Showdown at Sunset on the Xerox StripSquare Copiers Growing Anxious Over Price War
It's a range war on the Xerox Strip-an all-cut fight for the right to reproduce, automation's answer to the gas war.
Since July, Cambridge's four leading Xerox copiers have lined up along a two-block stretch of Mass Ave. servicing the copying needs of undergraduates and faculty members.
Last Saturday, their quiet competitiveness was shattered when James M. Jacobs, proprietor of J. August clothing store and owner of Copy Cat xeroxing dropped his prices from a 5-3-2 cent combination to 3-2-1.

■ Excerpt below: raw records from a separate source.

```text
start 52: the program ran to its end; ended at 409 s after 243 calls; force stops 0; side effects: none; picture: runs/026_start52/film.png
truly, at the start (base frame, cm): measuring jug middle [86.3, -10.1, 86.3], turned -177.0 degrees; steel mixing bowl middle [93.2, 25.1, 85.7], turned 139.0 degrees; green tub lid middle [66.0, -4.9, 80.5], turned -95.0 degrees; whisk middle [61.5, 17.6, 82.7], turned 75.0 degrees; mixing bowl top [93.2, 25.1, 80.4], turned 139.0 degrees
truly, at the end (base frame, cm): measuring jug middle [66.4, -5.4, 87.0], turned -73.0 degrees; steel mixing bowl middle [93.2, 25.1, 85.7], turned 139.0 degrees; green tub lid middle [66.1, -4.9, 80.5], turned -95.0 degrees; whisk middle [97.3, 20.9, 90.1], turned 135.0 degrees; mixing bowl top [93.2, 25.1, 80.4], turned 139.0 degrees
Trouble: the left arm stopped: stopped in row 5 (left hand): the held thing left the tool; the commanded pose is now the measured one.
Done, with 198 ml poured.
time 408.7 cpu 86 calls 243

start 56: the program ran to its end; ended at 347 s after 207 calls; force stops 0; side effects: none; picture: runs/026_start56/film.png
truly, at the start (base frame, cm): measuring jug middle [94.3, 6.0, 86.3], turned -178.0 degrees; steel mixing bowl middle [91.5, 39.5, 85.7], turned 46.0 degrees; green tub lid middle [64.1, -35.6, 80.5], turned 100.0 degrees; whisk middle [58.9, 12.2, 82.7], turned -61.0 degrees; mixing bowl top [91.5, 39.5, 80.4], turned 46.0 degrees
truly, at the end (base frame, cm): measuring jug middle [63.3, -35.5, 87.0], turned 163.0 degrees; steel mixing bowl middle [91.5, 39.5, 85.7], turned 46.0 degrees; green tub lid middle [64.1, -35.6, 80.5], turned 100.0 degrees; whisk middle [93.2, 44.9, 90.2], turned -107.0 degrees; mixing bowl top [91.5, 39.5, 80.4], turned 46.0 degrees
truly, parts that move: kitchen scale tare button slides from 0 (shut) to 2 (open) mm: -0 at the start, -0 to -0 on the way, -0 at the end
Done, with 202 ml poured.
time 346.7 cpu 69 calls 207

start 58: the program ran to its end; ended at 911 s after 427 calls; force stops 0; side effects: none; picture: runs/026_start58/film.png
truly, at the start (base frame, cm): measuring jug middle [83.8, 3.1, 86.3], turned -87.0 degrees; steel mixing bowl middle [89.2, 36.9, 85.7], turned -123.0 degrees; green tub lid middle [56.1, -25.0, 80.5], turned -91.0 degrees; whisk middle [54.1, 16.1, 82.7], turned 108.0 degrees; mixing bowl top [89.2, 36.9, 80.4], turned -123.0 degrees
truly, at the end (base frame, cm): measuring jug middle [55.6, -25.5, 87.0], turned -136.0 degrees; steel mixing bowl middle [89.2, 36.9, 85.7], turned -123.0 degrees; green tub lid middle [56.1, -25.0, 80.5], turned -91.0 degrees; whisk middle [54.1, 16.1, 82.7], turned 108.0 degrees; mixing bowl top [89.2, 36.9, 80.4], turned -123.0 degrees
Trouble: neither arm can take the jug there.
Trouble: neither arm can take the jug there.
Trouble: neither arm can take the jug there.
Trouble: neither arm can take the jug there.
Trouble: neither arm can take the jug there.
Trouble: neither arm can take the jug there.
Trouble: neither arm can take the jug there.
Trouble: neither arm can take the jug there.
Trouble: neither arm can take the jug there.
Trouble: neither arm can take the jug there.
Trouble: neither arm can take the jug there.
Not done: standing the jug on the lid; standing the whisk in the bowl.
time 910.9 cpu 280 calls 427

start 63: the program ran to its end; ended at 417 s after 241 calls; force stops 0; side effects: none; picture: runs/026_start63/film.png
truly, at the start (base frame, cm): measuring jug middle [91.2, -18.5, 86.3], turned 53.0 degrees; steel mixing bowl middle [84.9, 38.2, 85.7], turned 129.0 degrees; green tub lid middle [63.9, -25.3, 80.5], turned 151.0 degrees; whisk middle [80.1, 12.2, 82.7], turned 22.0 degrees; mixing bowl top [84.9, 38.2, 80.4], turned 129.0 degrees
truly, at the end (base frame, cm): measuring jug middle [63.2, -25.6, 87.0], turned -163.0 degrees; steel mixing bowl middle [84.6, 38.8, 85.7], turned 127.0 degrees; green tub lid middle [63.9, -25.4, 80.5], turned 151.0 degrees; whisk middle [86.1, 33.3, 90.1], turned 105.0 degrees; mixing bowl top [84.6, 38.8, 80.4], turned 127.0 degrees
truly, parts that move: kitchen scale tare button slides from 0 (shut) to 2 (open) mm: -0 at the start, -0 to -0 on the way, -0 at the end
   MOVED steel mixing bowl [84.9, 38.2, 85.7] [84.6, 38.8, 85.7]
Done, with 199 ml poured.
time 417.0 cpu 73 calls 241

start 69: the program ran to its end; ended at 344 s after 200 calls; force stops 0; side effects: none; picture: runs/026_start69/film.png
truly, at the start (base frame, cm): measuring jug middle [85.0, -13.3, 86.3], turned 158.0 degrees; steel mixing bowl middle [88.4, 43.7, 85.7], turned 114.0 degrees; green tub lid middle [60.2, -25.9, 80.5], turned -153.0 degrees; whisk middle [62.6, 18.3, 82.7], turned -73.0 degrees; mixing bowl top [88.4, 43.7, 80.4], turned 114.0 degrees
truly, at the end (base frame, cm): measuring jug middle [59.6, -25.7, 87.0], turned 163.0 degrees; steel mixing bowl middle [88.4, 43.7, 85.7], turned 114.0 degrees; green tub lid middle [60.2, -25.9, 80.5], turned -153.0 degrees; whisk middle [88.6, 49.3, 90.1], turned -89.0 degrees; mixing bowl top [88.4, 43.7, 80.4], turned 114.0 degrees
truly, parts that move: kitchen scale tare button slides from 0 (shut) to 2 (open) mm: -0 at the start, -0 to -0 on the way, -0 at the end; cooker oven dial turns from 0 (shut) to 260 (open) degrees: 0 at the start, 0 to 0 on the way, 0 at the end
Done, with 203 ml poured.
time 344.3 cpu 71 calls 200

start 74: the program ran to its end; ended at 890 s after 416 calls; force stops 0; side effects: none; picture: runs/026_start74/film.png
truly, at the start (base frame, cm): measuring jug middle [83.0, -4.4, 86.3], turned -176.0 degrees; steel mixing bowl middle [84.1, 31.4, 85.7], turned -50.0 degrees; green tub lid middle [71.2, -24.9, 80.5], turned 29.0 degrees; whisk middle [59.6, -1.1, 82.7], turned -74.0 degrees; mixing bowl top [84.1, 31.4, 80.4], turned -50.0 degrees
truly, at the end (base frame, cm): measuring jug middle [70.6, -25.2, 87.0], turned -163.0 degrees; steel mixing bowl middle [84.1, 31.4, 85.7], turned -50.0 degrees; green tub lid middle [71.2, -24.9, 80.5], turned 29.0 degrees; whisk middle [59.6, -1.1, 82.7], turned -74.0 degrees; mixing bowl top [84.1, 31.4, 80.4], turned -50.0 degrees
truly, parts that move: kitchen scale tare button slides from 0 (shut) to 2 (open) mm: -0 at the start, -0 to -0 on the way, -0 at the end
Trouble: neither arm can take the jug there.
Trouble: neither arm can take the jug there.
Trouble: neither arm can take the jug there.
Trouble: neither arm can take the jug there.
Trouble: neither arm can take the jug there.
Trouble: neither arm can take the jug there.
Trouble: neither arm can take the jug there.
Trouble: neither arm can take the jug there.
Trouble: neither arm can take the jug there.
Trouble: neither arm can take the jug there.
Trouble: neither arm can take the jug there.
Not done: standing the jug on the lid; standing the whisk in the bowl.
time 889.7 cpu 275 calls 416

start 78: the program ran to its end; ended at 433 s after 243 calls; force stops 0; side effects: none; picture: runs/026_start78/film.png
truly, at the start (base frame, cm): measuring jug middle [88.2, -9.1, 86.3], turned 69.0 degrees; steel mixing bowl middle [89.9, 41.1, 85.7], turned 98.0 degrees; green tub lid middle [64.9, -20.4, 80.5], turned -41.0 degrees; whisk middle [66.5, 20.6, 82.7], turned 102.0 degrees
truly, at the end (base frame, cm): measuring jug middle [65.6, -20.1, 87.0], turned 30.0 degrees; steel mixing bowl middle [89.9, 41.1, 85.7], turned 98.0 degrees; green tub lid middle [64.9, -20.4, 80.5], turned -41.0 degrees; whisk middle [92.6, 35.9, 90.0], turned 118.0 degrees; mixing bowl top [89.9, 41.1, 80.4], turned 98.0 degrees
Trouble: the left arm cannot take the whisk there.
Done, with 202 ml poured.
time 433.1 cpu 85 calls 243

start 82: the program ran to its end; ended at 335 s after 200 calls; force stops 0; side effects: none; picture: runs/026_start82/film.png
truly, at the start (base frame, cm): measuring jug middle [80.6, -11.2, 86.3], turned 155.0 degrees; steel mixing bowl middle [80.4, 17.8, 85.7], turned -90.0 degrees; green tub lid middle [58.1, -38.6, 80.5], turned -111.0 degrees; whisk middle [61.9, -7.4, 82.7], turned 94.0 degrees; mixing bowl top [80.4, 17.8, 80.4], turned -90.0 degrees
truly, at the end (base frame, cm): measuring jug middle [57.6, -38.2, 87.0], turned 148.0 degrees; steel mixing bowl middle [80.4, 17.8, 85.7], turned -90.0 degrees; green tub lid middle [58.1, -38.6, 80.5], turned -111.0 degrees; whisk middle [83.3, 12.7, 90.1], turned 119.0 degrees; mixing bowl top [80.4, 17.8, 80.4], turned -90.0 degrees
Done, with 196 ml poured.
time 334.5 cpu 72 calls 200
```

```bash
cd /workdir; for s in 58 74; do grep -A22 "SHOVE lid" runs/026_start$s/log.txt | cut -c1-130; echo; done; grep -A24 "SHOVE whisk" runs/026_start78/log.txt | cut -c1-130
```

Gnomon Copy, which moved into the old Felix's newsstand next door, met the challenge with a 3-2-1 pricing while publicly charging that Jacobs cut prices simply to drive the competition out of the Square.
Signs and Threats
In a sign posted on its front window, Gnomon claims that the proprietor of J. August threatened to drop prices last month unless the other companies met his slightly higher extra copies price. "Now Jacobs has carried out his threat," according to the sign.
The sign urges copiers to boycott J. August for any of the other copiers in the Square. "You may pay a higher price today," it reads, "but you will insure a viable competitive situation for the future."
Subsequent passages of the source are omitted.